"Aos olhos da opinião pública, a coerência era um valor perfeitamente dispensável. O que as pessoas querem é assistir no pequeno écran a uma luta entre intelectuais que se digladiam; quanto mais vermelho o sangue que correr diante dos seus olhos, tanto melhor. Querem lá saber se a mesma pessoa diz uma coisa na segunda-feira e o contrário dois ou três dias depois…" - em Crónica do Pássaro de Corda, por Haruki Murakami

Quando comecei a escrever este texto tinha uma linha condutora sobre o que iria expor. Escrevi e reescrevi os parágrafos seguintes, queria conseguir sentido a cada palavra.
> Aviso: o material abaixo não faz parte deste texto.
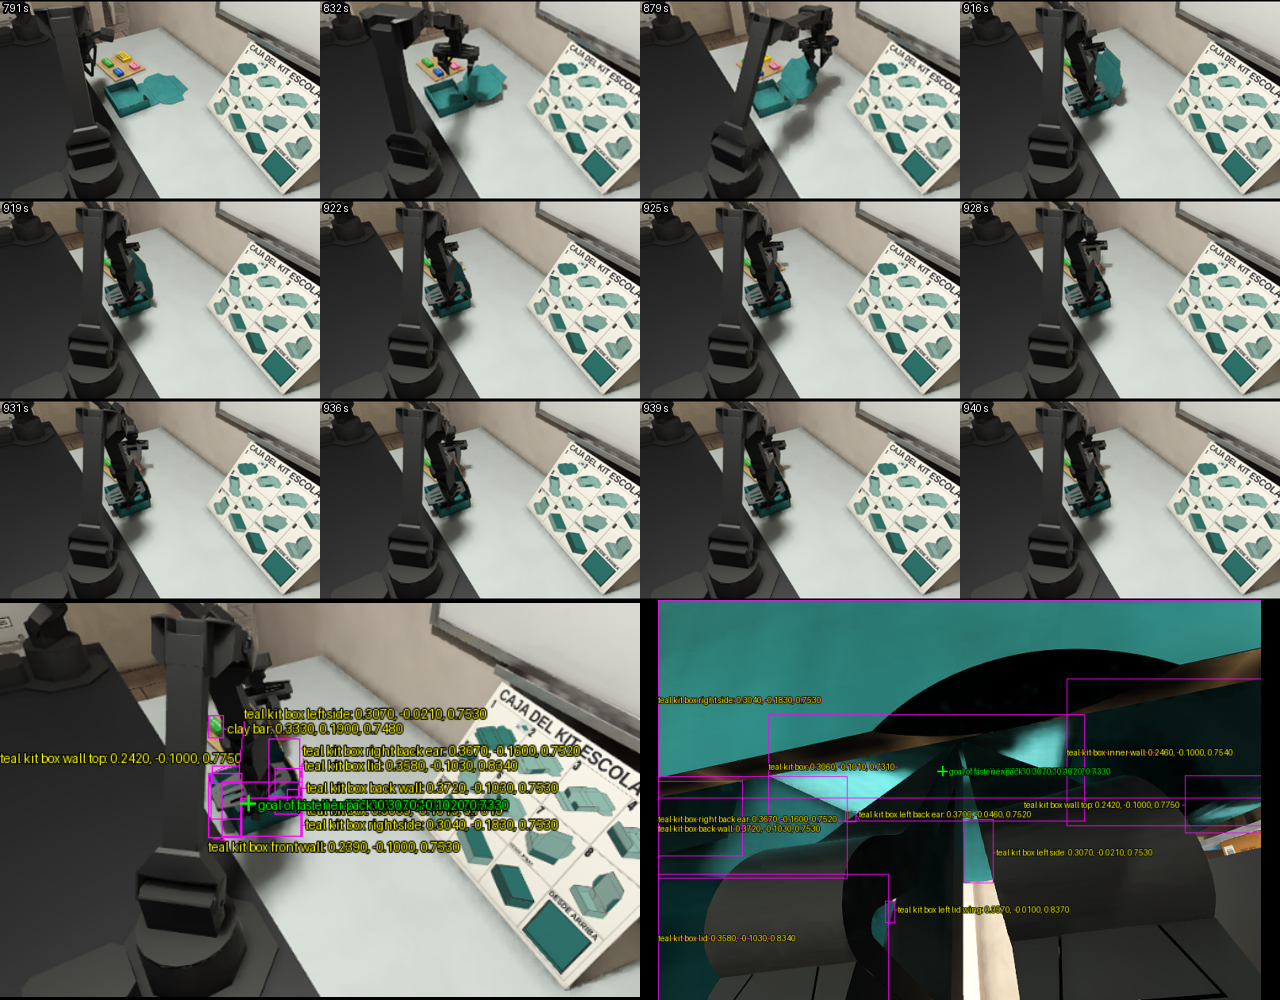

Tornou-se um texto incerto pela própria consciência e vivência do meu mundo e do que me rodeia. No entanto gostava de partilhar.

Há alguns dias comemorei os meus 29 anos. Esta comemoração é essencialmente interior. É uma data que me é importante para reflectir os objectivos alcançados, as metas conquistadas e mudanças no curso da minha vida. Por isso, para mim é a data mais importante do ano.

Construir uma identidade e coexistir com a mesma é um exercício contínuo e exigente. O auto conhecimento é uma peça fundamental para explorarmos todas as nossas potencialidades nas demais aéreas. No entanto, e de uma forma pessoal, entendo que esta evolução só se torna proeminente quando estabelecemos laços, ou não, com a sociedade que nos rodeia. A nossa identidade ganha forma quando é espelhada para o mundo, a menos que fiquemos inteiramente no nosso interior, o que é possível... mas doloroso - sejamos nós quem e de que forma formos.

No dia 20 de Junho marcou-se, pelas ruas de Lisboa, mais uma Marcha do Orgulho LGBT - a 16ª a ser realizada. Marcada pela presença do primeiro Block Trans na linha da frente.